The 3 Lines of Sight: Hindsight, Oversight, and Foresight (4/10)

Let’s talk about strategy now. If you remember the three lines of sight — hindsight oversight and foresight — this post focuses on the foresight piece. Where are we going? How are we going to get there? Who is going to get us there?

I’ve done a lot of surveys with boards to discern where their time is invested. Typically, boards tend to like the oversight and hindsight components of their jobs. They prefer the compliance and policing roles. 

Many boards are not so good at looking to the future – the foresight role also called the value-adding role. We carried out a survey of 20 companies — that’s 200 directors — and we asked them, “How did you invest your time, according to these three lines of sight?” And the answer came back that they invested about 30% of their time in the future, and the other 70% was devoted to either oversight evaluation or hindsight reporting. 

We then asked the question, “In a perfect world, how should you be investing your time as a director on the board?” And the answer was completely reversed. The directors said they should be investing 70% of their time on the future of the corporation to add value to its ongoing trajectory, and 30% of their time on the oversight and hindsight parts.

So here is a very simple question for your board: How did you invest your time in the last meeting — hindsight, oversight and foresight? You can just jot it down on the back of an envelope. And then make an explicit decision for the next meeting, as to how you want to invest your time for that meeting. The breakdown ought to come out of the agenda exercise (that I discuss in a post about the role of the chair). You need to make the breakdown explicit; you can’t just expect it to happen. 

A simple but effective tool – estimate, on the back of an envelope where the Board’s time was invested at its last meeting. For the next meeting, take that result and ensure you build an agenda that invests more in the future than on the past. Do this after every meeting to make sure the Board is getting better and better at allocating it’s time. 

Strategy is more than a once-a-year, two-day off-site session. Strategy deserves more space in your agenda; strategy should be a part of every single board meeting. As a chair, I work at getting an inventory of the strategic concerns of all my directors. Then I bring that to the attention of my management team, and we work to identify which concerns we’re going to take deep dives on and which ones we’ll say to the board (through me), “we have decided to pass on the following matters at this time.”

When I’m the Chair of the Board, my fundamental operational responsibility is to be the closest friend of the CEO. I don’t mean in terms of going out for dinner together just to socialize. I mean in being there for every single challenge we face — we’re going to face them together. For example, I was the Chair of the Board for a major mining company. The CEO phoned me from Spain and said there had been two fatalities in one of our mines. I got the call at three in the morning in Toronto. And I said, “Do you want me to get on a plane and be with you?” He said, “No, I think we can manage this. I just wanted you to know right away.” So, I was there for him and in that sense, I’m his closest friend. 

If you want a board that can add value, you want the chair and the CEO to have that kind of a really close, trusting, open relationship. 

And when you go to an off-site planning meeting, get some external people to come and help you think about things in a different way. Typically, the management team won’t like that; they’ll say they should prepare the board briefing papers. In response, I would say, “Why would I want to drink the same bathwater again?” If we’re in industry X, why don’t we get somebody who’s invested in industry X or who ran industry X beforehand? We can give him or her the chance to comment on our strategy. We can ask them how they would reallocate our resources. 

Or, if there’s an activist investor out there agitating, I might bring that activist investor in and ask, “if you were managing all of these assets, both physical and financial and human, how would you manage it?” 

Or a large asset manager who doesn’t own your stock but does own other stocks in your universe – ask them to come in a present to you the reasons they don’t own you.

Bring external ideas in to off-site meetings to “shake the bag” and get a different perspective on your business.

These types of initiatives to off-site meetings are not very common, but I am confident they’re an essential component of being able to add value to the ongoing trajectory of your business. 

To recap some ideas: strategy should be at the top of your agenda, taking up 60 to 70% of your time.
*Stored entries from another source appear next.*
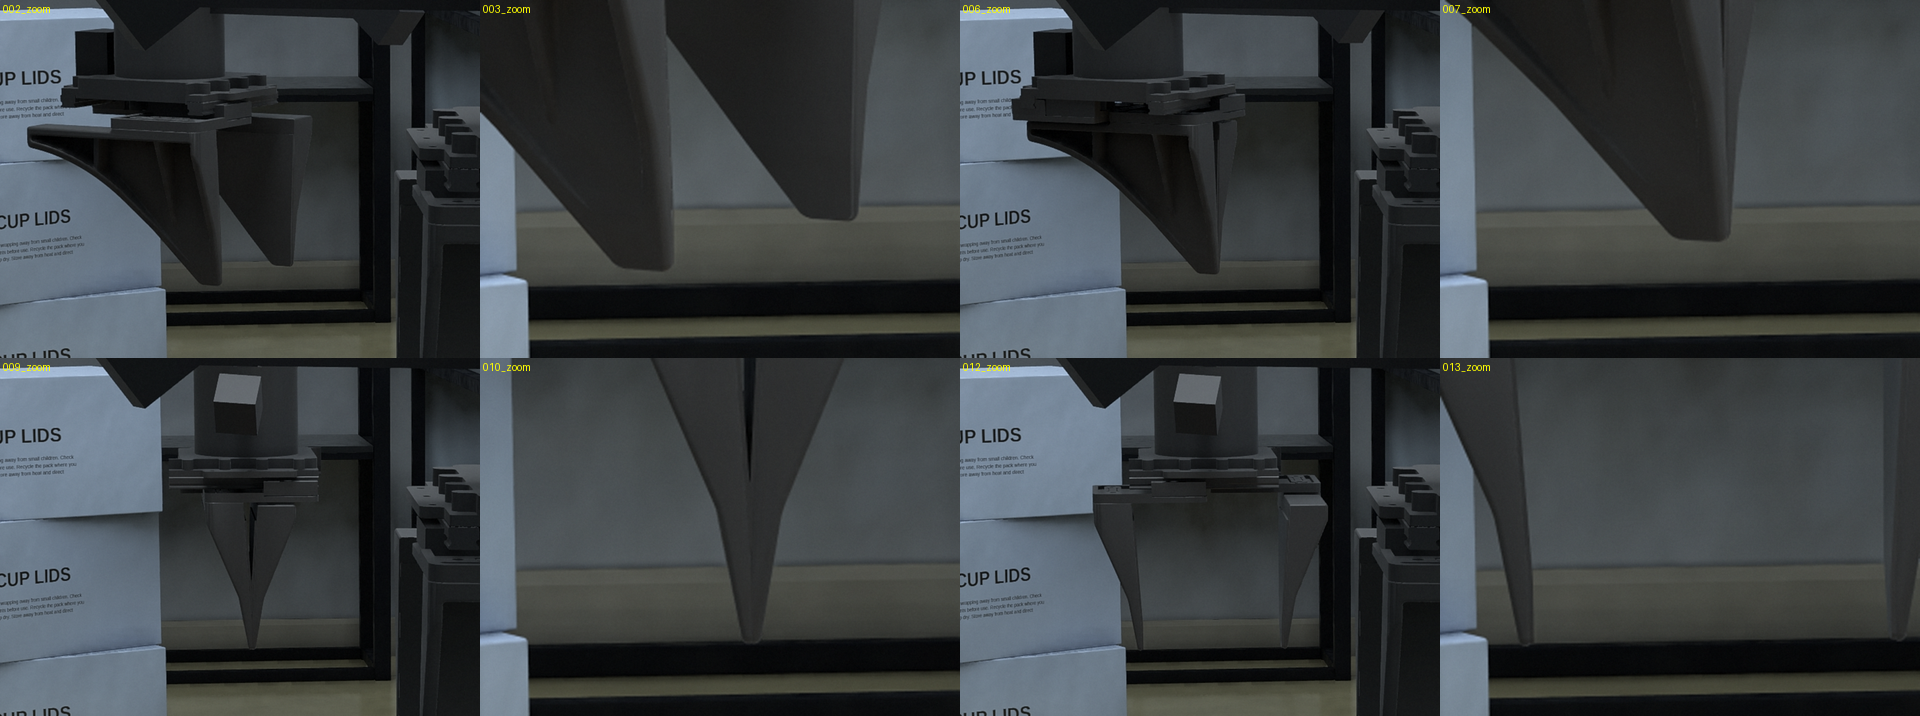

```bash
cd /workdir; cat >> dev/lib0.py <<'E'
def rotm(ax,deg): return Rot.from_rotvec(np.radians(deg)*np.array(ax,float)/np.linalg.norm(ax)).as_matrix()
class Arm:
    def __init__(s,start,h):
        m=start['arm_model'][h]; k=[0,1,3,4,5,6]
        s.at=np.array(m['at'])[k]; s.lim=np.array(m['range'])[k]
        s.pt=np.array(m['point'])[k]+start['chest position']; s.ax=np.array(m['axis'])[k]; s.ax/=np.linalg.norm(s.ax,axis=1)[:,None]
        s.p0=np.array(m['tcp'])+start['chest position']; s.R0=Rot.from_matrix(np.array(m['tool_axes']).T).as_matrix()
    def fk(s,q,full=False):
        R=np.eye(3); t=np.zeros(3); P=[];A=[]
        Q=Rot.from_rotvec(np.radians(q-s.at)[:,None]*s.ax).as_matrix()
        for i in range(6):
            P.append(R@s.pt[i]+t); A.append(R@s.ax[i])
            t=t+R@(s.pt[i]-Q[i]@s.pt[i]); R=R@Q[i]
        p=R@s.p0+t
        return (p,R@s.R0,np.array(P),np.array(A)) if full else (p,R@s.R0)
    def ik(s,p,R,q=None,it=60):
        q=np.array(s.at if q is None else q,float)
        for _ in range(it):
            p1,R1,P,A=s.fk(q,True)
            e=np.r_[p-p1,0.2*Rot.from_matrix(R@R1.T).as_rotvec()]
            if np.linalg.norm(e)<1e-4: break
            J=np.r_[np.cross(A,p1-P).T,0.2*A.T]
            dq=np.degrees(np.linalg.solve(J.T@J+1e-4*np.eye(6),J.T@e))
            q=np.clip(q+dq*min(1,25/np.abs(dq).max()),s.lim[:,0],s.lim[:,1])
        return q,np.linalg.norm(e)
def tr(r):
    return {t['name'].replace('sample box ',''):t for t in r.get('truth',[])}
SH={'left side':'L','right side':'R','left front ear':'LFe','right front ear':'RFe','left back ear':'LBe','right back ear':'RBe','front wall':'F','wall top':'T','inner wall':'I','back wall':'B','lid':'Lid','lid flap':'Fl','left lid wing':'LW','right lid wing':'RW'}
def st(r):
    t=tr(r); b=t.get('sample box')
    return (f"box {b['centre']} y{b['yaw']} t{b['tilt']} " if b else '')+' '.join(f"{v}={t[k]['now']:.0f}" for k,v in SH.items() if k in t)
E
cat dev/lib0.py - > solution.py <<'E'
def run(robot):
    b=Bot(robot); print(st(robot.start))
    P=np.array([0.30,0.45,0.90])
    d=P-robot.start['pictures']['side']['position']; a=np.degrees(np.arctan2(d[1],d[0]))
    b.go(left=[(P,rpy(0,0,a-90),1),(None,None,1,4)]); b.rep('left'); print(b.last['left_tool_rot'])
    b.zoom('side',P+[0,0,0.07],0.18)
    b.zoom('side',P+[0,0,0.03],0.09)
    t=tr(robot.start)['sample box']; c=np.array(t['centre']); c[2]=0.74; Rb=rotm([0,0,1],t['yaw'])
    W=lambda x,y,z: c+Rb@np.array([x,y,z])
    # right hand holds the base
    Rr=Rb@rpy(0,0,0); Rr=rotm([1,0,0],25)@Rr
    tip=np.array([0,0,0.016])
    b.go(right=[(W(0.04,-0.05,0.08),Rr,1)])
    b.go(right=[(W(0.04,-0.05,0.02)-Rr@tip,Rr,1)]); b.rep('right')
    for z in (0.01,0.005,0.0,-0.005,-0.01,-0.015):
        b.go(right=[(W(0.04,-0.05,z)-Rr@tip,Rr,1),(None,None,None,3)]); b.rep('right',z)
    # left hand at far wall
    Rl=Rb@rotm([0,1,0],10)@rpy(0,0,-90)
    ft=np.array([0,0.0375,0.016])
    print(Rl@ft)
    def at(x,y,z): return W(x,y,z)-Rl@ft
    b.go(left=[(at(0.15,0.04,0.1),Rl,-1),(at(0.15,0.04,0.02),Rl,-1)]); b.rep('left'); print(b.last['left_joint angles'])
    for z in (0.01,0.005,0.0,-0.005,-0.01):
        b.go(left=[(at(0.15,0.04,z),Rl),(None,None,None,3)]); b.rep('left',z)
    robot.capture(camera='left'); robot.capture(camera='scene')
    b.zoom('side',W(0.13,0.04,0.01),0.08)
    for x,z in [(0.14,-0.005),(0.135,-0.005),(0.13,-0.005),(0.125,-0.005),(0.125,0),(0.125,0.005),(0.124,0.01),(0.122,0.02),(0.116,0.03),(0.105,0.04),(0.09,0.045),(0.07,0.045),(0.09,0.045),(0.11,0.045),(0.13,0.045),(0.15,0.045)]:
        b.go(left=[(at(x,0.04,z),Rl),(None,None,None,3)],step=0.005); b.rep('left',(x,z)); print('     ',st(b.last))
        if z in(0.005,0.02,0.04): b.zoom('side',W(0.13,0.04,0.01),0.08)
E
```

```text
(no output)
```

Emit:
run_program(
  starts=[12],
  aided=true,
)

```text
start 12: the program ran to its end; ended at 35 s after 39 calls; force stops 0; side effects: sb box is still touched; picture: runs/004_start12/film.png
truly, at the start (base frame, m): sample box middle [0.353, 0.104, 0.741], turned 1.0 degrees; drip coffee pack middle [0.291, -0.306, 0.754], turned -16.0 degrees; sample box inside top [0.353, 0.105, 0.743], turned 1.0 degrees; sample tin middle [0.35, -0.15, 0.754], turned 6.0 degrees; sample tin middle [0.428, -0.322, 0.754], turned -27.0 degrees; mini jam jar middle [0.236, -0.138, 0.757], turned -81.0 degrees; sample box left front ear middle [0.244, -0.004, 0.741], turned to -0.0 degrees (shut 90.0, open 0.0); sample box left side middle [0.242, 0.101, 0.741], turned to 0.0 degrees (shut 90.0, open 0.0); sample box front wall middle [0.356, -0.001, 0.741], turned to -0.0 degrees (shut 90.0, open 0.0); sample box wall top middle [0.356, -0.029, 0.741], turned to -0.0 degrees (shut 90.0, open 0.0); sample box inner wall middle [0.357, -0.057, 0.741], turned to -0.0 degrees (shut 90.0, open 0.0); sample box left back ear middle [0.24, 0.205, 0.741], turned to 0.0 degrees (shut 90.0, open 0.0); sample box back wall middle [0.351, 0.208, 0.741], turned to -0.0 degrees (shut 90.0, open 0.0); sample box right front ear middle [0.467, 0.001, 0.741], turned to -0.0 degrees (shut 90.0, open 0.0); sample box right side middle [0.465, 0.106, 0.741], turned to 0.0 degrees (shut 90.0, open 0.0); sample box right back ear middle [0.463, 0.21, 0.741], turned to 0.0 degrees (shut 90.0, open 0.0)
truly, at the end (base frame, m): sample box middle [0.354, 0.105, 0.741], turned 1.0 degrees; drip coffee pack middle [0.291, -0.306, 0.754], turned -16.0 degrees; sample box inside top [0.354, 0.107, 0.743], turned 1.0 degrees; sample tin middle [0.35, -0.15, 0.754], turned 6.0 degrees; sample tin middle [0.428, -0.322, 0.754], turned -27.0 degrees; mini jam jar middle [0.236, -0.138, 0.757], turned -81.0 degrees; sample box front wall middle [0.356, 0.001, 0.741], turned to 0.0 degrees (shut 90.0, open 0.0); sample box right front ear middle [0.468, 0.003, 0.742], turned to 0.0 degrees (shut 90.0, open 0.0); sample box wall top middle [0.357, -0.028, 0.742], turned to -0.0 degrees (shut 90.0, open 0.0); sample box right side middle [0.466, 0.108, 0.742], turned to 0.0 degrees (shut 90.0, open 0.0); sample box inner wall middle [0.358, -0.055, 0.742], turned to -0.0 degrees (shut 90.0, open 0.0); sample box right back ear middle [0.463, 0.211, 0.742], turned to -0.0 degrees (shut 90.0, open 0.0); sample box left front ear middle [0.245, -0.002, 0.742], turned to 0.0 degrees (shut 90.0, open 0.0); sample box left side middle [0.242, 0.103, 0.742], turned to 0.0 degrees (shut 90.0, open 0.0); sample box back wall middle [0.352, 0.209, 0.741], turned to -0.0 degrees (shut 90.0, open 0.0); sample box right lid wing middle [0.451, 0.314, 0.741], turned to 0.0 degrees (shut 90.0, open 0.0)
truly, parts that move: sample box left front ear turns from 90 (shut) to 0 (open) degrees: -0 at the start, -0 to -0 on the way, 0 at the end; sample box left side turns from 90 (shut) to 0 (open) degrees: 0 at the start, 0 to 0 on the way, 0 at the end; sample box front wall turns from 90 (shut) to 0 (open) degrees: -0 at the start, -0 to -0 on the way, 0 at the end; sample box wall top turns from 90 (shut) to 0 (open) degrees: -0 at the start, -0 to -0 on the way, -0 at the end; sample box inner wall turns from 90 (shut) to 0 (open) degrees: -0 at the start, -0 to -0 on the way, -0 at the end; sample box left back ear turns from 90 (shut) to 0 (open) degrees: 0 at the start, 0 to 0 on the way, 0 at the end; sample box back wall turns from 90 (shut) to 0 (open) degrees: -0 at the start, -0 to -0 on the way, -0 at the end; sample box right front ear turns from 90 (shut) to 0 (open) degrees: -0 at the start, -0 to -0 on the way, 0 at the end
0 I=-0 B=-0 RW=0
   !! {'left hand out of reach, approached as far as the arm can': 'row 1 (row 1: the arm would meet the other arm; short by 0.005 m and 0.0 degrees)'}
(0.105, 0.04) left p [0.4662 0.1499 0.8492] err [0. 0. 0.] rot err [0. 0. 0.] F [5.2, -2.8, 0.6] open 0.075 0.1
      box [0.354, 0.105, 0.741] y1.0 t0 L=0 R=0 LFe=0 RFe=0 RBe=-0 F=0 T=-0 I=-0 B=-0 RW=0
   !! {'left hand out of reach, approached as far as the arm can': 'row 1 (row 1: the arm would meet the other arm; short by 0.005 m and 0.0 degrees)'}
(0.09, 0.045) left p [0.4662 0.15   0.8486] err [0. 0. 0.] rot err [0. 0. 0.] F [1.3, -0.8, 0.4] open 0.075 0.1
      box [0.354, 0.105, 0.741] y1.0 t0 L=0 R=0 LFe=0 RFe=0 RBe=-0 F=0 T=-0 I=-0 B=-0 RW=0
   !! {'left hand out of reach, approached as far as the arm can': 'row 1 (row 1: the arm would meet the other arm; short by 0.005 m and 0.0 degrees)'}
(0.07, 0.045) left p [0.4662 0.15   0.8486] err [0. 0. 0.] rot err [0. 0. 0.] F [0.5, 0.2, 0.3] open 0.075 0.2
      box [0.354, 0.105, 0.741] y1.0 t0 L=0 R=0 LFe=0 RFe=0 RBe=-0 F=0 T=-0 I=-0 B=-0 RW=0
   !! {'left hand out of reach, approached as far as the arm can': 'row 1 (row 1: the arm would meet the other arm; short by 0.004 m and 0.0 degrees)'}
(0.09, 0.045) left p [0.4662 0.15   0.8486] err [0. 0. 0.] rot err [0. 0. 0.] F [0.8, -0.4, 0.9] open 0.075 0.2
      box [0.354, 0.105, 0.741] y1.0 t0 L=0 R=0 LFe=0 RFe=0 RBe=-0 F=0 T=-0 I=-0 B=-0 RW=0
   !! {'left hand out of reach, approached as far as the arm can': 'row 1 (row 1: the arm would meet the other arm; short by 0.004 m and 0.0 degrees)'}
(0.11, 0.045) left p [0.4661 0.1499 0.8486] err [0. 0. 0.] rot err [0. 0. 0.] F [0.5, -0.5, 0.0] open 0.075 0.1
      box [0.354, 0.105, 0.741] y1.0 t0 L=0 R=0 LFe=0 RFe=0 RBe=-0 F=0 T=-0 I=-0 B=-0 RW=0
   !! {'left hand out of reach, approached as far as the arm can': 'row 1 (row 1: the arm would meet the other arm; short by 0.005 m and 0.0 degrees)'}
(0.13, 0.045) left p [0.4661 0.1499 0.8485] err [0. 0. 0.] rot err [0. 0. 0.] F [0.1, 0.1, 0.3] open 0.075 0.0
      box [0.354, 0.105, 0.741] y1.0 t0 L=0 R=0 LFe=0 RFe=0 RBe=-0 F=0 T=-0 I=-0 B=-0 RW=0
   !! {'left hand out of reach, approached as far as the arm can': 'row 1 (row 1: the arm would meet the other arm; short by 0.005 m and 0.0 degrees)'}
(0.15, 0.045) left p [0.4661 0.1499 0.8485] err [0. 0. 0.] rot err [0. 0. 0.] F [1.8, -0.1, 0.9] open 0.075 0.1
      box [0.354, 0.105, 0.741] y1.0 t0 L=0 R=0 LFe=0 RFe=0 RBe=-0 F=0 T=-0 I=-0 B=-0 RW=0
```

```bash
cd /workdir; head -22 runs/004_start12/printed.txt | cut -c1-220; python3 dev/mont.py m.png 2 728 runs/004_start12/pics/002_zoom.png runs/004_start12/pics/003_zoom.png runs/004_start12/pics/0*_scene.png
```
Make that an explicit investment decision before each meeting. Make sure that your chairman and your CEO are closely linked. And thirdly, get ideas from outside. 

David Beatty is an adjunct professor and Conway chair of the Clarkson Centre for Business Ethics and Board Effectiveness at the Rotman School of Management. Over his career, he has served on more than 39 boards of directors and been chair of nine publicly traded companies. He was the founding managing director of the Canadian Coalition for Good Governance (2003 to 2008). A version of this article will also appear in the Winter 2017 edition of Rotman Management, published by the University of Toronto’s Rotman School of Management.